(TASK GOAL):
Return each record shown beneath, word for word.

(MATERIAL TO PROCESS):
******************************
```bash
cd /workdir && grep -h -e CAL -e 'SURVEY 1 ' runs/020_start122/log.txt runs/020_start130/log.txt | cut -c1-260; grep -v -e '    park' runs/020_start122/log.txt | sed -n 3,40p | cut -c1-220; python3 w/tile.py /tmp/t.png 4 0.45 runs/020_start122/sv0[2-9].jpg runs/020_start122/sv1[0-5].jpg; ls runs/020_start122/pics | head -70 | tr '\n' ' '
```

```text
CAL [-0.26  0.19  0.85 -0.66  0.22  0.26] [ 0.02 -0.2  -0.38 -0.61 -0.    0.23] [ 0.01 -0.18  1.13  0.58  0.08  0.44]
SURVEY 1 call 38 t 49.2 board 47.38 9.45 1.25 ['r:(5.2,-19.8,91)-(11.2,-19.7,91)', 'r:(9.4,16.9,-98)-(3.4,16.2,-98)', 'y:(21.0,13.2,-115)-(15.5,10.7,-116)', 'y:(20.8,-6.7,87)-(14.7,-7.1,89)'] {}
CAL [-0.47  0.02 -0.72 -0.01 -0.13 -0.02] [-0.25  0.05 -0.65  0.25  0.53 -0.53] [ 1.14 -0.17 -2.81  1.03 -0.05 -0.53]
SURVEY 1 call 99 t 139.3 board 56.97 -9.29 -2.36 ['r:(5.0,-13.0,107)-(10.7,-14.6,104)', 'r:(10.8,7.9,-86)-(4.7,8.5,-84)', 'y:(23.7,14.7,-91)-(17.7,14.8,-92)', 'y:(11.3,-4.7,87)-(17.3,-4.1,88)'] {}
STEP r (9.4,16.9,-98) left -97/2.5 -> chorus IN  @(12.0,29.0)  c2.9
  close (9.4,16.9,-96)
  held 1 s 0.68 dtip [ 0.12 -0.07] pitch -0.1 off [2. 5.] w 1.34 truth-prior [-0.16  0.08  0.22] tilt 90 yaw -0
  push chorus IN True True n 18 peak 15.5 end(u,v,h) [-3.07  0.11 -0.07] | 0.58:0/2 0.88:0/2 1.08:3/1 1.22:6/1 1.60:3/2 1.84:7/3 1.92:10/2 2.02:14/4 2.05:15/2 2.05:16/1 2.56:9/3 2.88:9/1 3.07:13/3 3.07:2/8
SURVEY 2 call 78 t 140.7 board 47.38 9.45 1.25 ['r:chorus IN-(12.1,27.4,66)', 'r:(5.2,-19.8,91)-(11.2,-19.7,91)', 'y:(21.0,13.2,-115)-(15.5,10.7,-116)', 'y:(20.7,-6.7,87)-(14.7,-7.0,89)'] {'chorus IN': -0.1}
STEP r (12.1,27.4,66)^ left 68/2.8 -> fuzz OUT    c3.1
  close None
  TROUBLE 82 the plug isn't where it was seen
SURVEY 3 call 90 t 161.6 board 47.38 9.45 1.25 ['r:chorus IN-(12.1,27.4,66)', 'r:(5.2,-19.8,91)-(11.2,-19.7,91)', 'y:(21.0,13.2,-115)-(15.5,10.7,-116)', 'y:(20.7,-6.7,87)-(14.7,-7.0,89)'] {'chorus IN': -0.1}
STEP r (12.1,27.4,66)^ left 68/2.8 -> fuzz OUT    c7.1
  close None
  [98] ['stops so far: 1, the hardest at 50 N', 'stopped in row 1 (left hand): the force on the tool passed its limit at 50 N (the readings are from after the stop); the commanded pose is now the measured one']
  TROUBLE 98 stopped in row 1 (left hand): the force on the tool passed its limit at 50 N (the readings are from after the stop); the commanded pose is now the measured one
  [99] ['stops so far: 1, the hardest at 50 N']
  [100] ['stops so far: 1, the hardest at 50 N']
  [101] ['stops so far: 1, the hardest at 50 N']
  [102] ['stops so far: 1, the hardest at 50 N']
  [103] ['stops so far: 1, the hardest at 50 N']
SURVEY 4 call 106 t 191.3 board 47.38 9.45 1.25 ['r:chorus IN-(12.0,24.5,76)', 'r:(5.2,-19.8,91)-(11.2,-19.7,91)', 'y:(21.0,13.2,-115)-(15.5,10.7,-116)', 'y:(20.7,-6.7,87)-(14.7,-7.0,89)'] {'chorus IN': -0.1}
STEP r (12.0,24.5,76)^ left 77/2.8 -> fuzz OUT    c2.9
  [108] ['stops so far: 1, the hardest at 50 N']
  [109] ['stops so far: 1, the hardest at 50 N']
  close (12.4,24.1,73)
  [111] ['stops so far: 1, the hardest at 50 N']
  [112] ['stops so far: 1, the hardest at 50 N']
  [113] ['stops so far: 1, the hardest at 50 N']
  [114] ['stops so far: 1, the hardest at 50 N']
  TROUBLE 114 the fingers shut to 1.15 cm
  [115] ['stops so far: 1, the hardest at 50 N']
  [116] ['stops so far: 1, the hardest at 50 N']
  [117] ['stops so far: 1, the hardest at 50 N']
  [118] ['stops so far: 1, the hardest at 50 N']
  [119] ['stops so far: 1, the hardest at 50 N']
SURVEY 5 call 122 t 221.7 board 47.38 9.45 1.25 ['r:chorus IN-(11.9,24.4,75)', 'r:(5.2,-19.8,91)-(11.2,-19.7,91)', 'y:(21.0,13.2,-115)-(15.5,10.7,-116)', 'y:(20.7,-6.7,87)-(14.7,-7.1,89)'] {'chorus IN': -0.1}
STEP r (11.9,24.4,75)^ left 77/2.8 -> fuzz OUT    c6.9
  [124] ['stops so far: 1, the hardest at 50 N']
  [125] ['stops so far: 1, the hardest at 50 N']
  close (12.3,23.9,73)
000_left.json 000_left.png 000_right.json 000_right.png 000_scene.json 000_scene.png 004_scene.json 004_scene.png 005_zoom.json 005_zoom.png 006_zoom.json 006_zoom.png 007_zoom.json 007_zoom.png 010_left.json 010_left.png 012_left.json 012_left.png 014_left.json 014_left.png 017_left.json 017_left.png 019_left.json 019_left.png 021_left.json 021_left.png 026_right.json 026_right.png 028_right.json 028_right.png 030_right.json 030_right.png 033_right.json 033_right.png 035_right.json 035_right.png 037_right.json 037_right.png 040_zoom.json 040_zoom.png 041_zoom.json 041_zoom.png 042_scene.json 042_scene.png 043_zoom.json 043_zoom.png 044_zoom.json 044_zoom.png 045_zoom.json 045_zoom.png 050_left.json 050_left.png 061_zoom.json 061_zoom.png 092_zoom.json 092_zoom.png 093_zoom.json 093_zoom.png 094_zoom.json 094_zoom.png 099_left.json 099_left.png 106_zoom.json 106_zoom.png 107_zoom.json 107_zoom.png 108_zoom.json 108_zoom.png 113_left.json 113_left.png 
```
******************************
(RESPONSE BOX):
```bash
cd /workdir && grep -h -e CAL -e 'SURVEY 1 ' runs/020_start122/log.txt runs/020_start130/log.txt | cut -c1-260; grep -v -e '    park' runs/020_start122/log.txt | sed -n 3,40p | cut -c1-220; python3 w/tile.py /tmp/t.png 4 0.45 runs/020_start122/sv0[2-9].jpg runs/020_start122/sv1[0-5].jpg; ls runs/020_start122/pics | head -70 | tr '\n' ' '
```

```text
CAL [-0.26  0.19  0.85 -0.66  0.22  0.26] [ 0.02 -0.2  -0.38 -0.61 -0.    0.23] [ 0.01 -0.18  1.13  0.58  0.08  0.44]
SURVEY 1 call 38 t 49.2 board 47.38 9.45 1.25 ['r:(5.2,-19.8,91)-(11.2,-19.7,91)', 'r:(9.4,16.9,-98)-(3.4,16.2,-98)', 'y:(21.0,13.2,-115)-(15.5,10.7,-116)', 'y:(20.8,-6.7,87)-(14.7,-7.1,89)'] {}
CAL [-0.47  0.02 -0.72 -0.01 -0.13 -0.02] [-0.25  0.05 -0.65  0.25  0.53 -0.53] [ 1.14 -0.17 -2.81  1.03 -0.05 -0.53]
SURVEY 1 call 99 t 139.3 board 56.97 -9.29 -2.36 ['r:(5.0,-13.0,107)-(10.7,-14.6,104)', 'r:(10.8,7.9,-86)-(4.7,8.5,-84)', 'y:(23.7,14.7,-91)-(17.7,14.8,-92)', 'y:(11.3,-4.7,87)-(17.3,-4.1,88)'] {}
STEP r (9.4,16.9,-98) left -97/2.5 -> chorus IN  @(12.0,29.0)  c2.9
  close (9.4,16.9,-96)
  held 1 s 0.68 dtip [ 0.12 -0.07] pitch -0.1 off [2. 5.] w 1.34 truth-prior [-0.16  0.08  0.22] tilt 90 yaw -0
  push chorus IN True True n 18 peak 15.5 end(u,v,h) [-3.07  0.11 -0.07] | 0.58:0/2 0.88:0/2 1.08:3/1 1.22:6/1 1.60:3/2 1.84:7/3 1.92:10/2 2.02:14/4 2.05:15/2 2.05:16/1 2.56:9/3 2.88:9/1 3.07:13/3 3.07:2/8
SURVEY 2 call 78 t 140.7 board 47.38 9.45 1.25 ['r:chorus IN-(12.1,27.4,66)', 'r:(5.2,-19.8,91)-(11.2,-19.7,91)', 'y:(21.0,13.2,-115)-(15.5,10.7,-116)', 'y:(20.7,-6.7,87)-(14.7,-7.0,89)'] {'chorus IN': -0.1}
STEP r (12.1,27.4,66)^ left 68/2.8 -> fuzz OUT    c3.1
  close None
  TROUBLE 82 the plug isn't where it was seen
SURVEY 3 call 90 t 161.6 board 47.38 9.45 1.25 ['r:chorus IN-(12.1,27.4,66)', 'r:(5.2,-19.8,91)-(11.2,-19.7,91)', 'y:(21.0,13.2,-115)-(15.5,10.7,-116)', 'y:(20.7,-6.7,87)-(14.7,-7.0,89)'] {'chorus IN': -0.1}
STEP r (12.1,27.4,66)^ left 68/2.8 -> fuzz OUT    c7.1
  close None
  [98] ['stops so far: 1, the hardest at 50 N', 'stopped in row 1 (left hand): the force on the tool passed its limit at 50 N (the readings are from after the stop); the commanded pose is now the measured one']
  TROUBLE 98 stopped in row 1 (left hand): the force on the tool passed its limit at 50 N (the readings are from after the stop); the commanded pose is now the measured one
  [99] ['stops so far: 1, the hardest at 50 N']
  [100] ['stops so far: 1, the hardest at 50 N']
  [101] ['stops so far: 1, the hardest at 50 N']
  [102] ['stops so far: 1, the hardest at 50 N']
  [103] ['stops so far: 1, the hardest at 50 N']
SURVEY 4 call 106 t 191.3 board 47.38 9.45 1.25 ['r:chorus IN-(12.0,24.5,76)', 'r:(5.2,-19.8,91)-(11.2,-19.7,91)', 'y:(21.0,13.2,-115)-(15.5,10.7,-116)', 'y:(20.7,-6.7,87)-(14.7,-7.0,89)'] {'chorus IN': -0.1}
STEP r (12.0,24.5,76)^ left 77/2.8 -> fuzz OUT    c2.9
  [108] ['stops so far: 1, the hardest at 50 N']
  [109] ['stops so far: 1, the hardest at 50 N']
  close (12.4,24.1,73)
  [111] ['stops so far: 1, the hardest at 50 N']
  [112] ['stops so far: 1, the hardest at 50 N']
  [113] ['stops so far: 1, the hardest at 50 N']
  [114] ['stops so far: 1, the hardest at 50 N']
  TROUBLE 114 the fingers shut to 1.15 cm
  [115] ['stops so far: 1, the hardest at 50 N']
  [116] ['stops so far: 1, the hardest at 50 N']
  [117] ['stops so far: 1, the hardest at 50 N']
  [118] ['stops so far: 1, the hardest at 50 N']
  [119] ['stops so far: 1, the hardest at 50 N']
SURVEY 5 call 122 t 221.7 board 47.38 9.45 1.25 ['r:chorus IN-(11.9,24.4,75)', 'r:(5.2,-19.8,91)-(11.2,-19.7,91)', 'y:(21.0,13.2,-115)-(15.5,10.7,-116)', 'y:(20.7,-6.7,87)-(14.7,-7.1,89)'] {'chorus IN': -0.1}
STEP r (11.9,24.4,75)^ left 77/2.8 -> fuzz OUT    c6.9
  [124] ['stops so far: 1, the hardest at 50 N']
  [125] ['stops so far: 1, the hardest at 50 N']
  close (12.3,23.9,73)
000_left.json 000_left.png 000_right.json 000_right.png 000_scene.json 000_scene.png 004_scene.json 004_scene.png 005_zoom.json 005_zoom.png 006_zoom.json 006_zoom.png 007_zoom.json 007_zoom.png 010_left.json 010_left.png 012_left.json 012_left.png 014_left.json 014_left.png 017_left.json 017_left.png 019_left.json 019_left.png 021_left.json 021_left.png 026_right.json 026_right.png 028_right.json 028_right.png 030_right.json 030_right.png 033_right.json 033_right.png 035_right.json 035_right.png 037_right.json 037_right.png 040_zoom.json 040_zoom.png 041_zoom.json 041_zoom.png 042_scene.json 042_scene.png 043_zoom.json 043_zoom.png 044_zoom.json 044_zoom.png 045_zoom.json 045_zoom.png 050_left.json 050_left.png 061_zoom.json 061_zoom.png 092_zoom.json 092_zoom.png 093_zoom.json 093_zoom.png 094_zoom.json 094_zoom.png 099_left.json 099_left.png 106_zoom.json 106_zoom.png 107_zoom.json 107_zoom.png 108_zoom.json 108_zoom.png 113_left.json 113_left.png 
```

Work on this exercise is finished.